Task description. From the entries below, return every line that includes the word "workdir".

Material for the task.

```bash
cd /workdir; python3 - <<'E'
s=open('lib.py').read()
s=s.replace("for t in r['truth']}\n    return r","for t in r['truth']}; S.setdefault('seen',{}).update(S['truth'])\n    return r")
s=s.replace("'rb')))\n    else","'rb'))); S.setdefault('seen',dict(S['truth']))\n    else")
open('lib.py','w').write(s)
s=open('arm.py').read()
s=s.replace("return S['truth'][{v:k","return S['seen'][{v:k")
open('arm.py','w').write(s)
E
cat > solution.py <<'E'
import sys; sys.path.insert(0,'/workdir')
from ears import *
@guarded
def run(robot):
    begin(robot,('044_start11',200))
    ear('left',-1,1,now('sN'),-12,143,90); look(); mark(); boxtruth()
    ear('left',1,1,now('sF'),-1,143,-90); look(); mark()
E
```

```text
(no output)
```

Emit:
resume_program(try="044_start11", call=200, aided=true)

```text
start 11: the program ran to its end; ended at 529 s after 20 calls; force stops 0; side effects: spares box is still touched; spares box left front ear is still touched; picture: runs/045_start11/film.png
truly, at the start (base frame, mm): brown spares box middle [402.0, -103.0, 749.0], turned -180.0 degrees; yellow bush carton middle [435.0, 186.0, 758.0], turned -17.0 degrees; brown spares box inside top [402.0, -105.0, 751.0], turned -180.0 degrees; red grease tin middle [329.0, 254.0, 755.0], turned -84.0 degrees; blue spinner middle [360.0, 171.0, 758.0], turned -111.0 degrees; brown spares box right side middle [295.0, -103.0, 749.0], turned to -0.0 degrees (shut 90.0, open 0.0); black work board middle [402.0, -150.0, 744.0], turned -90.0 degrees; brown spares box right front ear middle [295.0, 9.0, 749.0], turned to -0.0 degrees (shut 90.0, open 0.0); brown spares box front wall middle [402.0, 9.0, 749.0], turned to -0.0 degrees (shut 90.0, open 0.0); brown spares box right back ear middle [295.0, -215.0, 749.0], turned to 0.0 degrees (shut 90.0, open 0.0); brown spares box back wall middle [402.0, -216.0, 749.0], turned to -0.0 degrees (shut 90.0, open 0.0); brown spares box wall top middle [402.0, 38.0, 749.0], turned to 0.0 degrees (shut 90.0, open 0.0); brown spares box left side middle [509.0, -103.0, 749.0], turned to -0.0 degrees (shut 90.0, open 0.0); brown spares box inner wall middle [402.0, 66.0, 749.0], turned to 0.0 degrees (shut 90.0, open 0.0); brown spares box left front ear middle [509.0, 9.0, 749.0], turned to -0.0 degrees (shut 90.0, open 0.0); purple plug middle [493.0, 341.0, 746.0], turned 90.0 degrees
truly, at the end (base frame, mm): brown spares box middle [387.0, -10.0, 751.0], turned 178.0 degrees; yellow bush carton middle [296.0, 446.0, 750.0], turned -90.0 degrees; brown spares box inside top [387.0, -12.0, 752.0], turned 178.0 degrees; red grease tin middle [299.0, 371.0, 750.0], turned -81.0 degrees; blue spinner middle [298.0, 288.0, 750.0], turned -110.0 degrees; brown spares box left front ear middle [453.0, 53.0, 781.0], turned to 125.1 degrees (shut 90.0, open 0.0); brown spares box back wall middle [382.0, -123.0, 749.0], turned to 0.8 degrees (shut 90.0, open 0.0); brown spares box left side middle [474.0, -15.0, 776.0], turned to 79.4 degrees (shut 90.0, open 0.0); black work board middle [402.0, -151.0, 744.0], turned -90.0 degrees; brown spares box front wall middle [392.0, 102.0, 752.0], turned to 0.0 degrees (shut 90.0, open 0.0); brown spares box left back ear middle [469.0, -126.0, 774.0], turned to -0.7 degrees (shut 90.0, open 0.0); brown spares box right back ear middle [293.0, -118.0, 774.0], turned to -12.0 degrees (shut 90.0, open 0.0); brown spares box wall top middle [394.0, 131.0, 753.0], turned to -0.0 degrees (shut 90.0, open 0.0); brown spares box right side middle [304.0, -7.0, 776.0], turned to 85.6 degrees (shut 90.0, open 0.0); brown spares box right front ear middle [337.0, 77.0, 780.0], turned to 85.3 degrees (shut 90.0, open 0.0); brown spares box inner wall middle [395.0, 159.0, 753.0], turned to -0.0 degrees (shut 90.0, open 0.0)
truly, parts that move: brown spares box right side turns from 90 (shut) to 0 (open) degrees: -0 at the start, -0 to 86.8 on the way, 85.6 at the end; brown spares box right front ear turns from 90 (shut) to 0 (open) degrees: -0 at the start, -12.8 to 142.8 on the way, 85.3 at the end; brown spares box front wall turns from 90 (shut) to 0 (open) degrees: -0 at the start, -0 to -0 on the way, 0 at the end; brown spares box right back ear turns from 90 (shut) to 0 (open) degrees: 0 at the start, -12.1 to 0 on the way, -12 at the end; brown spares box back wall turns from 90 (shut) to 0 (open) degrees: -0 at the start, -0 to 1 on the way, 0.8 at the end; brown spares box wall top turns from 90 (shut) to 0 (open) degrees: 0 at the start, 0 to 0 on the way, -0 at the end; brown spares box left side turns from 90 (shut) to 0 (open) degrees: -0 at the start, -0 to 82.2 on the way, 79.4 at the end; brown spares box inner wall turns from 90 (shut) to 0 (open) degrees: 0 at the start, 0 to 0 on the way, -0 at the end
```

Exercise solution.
cd /workdir; python3 - <<'E'
import sys; sys.path.insert(0,'/workdir')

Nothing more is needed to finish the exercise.